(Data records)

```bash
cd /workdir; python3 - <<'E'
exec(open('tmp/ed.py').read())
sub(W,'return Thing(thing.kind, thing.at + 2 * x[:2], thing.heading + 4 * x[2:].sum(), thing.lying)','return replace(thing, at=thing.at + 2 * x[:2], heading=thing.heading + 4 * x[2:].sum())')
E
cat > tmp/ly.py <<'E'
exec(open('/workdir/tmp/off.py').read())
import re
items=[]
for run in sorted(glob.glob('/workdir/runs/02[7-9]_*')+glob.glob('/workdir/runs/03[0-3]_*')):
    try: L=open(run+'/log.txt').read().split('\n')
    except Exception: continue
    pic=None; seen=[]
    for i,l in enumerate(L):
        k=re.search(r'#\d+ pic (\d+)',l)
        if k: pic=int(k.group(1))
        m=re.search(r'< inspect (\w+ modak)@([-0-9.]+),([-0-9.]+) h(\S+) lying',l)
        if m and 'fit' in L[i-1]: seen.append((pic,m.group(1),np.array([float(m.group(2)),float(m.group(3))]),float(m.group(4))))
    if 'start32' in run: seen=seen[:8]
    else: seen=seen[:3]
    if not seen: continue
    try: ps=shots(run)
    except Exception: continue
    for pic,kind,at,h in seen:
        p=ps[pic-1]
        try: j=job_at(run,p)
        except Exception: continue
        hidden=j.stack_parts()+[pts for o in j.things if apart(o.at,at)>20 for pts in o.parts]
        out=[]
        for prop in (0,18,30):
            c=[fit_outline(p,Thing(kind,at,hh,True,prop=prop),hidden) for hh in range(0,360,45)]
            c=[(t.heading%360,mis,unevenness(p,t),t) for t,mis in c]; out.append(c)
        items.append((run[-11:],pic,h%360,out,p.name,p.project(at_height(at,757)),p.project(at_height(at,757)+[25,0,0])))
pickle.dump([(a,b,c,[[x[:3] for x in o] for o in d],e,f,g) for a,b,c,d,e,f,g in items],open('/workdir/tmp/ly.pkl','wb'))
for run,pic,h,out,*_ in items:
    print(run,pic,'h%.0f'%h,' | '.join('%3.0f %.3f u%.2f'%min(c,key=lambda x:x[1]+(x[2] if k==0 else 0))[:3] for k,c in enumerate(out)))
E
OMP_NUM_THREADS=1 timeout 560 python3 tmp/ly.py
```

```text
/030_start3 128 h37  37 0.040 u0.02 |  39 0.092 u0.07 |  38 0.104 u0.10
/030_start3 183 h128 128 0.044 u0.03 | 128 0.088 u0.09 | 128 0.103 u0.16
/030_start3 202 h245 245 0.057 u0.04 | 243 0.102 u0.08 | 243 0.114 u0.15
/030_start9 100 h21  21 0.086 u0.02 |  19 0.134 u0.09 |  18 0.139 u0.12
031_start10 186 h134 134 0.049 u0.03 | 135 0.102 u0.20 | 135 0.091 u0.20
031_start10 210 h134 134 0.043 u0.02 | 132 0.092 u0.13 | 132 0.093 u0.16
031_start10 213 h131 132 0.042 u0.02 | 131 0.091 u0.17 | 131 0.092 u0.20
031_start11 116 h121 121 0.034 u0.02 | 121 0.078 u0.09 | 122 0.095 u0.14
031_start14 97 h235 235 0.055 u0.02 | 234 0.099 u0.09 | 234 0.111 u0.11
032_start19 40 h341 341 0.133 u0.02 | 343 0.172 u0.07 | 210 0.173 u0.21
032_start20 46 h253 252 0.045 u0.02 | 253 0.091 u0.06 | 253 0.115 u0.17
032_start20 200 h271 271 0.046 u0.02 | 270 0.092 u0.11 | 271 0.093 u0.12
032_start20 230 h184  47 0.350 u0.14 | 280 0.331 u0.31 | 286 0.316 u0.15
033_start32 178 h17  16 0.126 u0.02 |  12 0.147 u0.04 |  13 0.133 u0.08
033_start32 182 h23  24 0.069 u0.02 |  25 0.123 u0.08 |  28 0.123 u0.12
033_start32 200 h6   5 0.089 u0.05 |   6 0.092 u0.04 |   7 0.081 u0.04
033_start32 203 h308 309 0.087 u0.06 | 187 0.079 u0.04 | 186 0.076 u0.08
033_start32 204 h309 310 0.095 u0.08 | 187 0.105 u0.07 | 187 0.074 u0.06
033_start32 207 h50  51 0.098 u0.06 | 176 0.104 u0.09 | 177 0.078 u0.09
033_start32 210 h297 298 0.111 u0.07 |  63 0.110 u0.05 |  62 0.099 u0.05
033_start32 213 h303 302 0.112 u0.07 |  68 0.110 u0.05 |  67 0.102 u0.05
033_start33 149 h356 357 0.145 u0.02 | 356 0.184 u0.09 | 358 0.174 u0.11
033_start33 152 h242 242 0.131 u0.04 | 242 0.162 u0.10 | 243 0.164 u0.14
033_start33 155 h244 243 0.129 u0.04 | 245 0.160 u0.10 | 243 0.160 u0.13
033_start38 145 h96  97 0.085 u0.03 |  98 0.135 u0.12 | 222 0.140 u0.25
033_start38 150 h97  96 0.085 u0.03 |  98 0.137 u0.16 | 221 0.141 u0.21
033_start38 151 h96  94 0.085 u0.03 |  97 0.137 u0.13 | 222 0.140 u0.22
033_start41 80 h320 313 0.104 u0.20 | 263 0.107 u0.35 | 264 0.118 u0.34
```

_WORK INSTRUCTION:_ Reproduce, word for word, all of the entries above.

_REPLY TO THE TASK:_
```bash
cd /workdir; python3 - <<'E'
exec(open('tmp/ed.py').read())
sub(W,'return Thing(thing.kind, thing.at + 2 * x[:2], thing.heading + 4 * x[2:].sum(), thing.lying)','return replace(thing, at=thing.at + 2 * x[:2], heading=thing.heading + 4 * x[2:].sum())')
E
cat > tmp/ly.py <<'E'
exec(open('/workdir/tmp/off.py').read())
import re
items=[]
for run in sorted(glob.glob('/workdir/runs/02[7-9]_*')+glob.glob('/workdir/runs/03[0-3]_*')):
    try: L=open(run+'/log.txt').read().split('\n')
    except Exception: continue
    pic=None; seen=[]
    for i,l in enumerate(L):
        k=re.search(r'#\d+ pic (\d+)',l)
        if k: pic=int(k.group(1))
        m=re.search(r'< inspect (\w+ modak)@([-0-9.]+),([-0-9.]+) h(\S+) lying',l)
        if m and 'fit' in L[i-1]: seen.append((pic,m.group(1),np.array([float(m.group(2)),float(m.group(3))]),float(m.group(4))))
    if 'start32' in run: seen=seen[:8]
    else: seen=seen[:3]
    if not seen: continue
    try: ps=shots(run)
    except Exception: continue
    for pic,kind,at,h in seen:
        p=ps[pic-1]
        try: j=job_at(run,p)
        except Exception: continue
        hidden=j.stack_parts()+[pts for o in j.things if apart(o.at,at)>20 for pts in o.parts]
        out=[]
        for prop in (0,18,30):
            c=[fit_outline(p,Thing(kind,at,hh,True,prop=prop),hidden) for hh in range(0,360,45)]
            c=[(t.heading%360,mis,unevenness(p,t),t) for t,mis in c]; out.append(c)
        items.append((run[-11:],pic,h%360,out,p.name,p.project(at_height(at,757)),p.project(at_height(at,757)+[25,0,0])))
pickle.dump([(a,b,c,[[x[:3] for x in o] for o in d],e,f,g) for a,b,c,d,e,f,g in items],open('/workdir/tmp/ly.pkl','wb'))
for run,pic,h,out,*_ in items:
    print(run,pic,'h%.0f'%h,' | '.join('%3.0f %.3f u%.2f'%min(c,key=lambda x:x[1]+(x[2] if k==0 else 0))[:3] for k,c in enumerate(out)))
E
OMP_NUM_THREADS=1 timeout 560 python3 tmp/ly.py
```

```text
/030_start3 128 h37  37 0.040 u0.02 |  39 0.092 u0.07 |  38 0.104 u0.10
/030_start3 183 h128 128 0.044 u0.03 | 128 0.088 u0.09 | 128 0.103 u0.16
/030_start3 202 h245 245 0.057 u0.04 | 243 0.102 u0.08 | 243 0.114 u0.15
/030_start9 100 h21  21 0.086 u0.02 |  19 0.134 u0.09 |  18 0.139 u0.12
031_start10 186 h134 134 0.049 u0.03 | 135 0.102 u0.20 | 135 0.091 u0.20
031_start10 210 h134 134 0.043 u0.02 | 132 0.092 u0.13 | 132 0.093 u0.16
031_start10 213 h131 132 0.042 u0.02 | 131 0.091 u0.17 | 131 0.092 u0.20
031_start11 116 h121 121 0.034 u0.02 | 121 0.078 u0.09 | 122 0.095 u0.14
031_start14 97 h235 235 0.055 u0.02 | 234 0.099 u0.09 | 234 0.111 u0.11
032_start19 40 h341 341 0.133 u0.02 | 343 0.172 u0.07 | 210 0.173 u0.21
032_start20 46 h253 252 0.045 u0.02 | 253 0.091 u0.06 | 253 0.115 u0.17
032_start20 200 h271 271 0.046 u0.02 | 270 0.092 u0.11 | 271 0.093 u0.12
032_start20 230 h184  47 0.350 u0.14 | 280 0.331 u0.31 | 286 0.316 u0.15
033_start32 178 h17  16 0.126 u0.02 |  12 0.147 u0.04 |  13 0.133 u0.08
033_start32 182 h23  24 0.069 u0.02 |  25 0.123 u0.08 |  28 0.123 u0.12
033_start32 200 h6   5 0.089 u0.05 |   6 0.092 u0.04 |   7 0.081 u0.04
033_start32 203 h308 309 0.087 u0.06 | 187 0.079 u0.04 | 186 0.076 u0.08
033_start32 204 h309 310 0.095 u0.08 | 187 0.105 u0.07 | 187 0.074 u0.06
033_start32 207 h50  51 0.098 u0.06 | 176 0.104 u0.09 | 177 0.078 u0.09
033_start32 210 h297 298 0.111 u0.07 |  63 0.110 u0.05 |  62 0.099 u0.05
033_start32 213 h303 302 0.112 u0.07 |  68 0.110 u0.05 |  67 0.102 u0.05
033_start33 149 h356 357 0.145 u0.02 | 356 0.184 u0.09 | 358 0.174 u0.11
033_start33 152 h242 242 0.131 u0.04 | 242 0.162 u0.10 | 243 0.164 u0.14
033_start33 155 h244 243 0.129 u0.04 | 245 0.160 u0.10 | 243 0.160 u0.13
033_start38 145 h96  97 0.085 u0.03 |  98 0.135 u0.12 | 222 0.140 u0.25
033_start38 150 h97  96 0.085 u0.03 |  98 0.137 u0.16 | 221 0.141 u0.21
033_start38 151 h96  94 0.085 u0.03 |  97 0.137 u0.13 | 222 0.140 u0.22
033_start41 80 h320 313 0.104 u0.20 | 263 0.107 u0.35 | 264 0.118 u0.34
```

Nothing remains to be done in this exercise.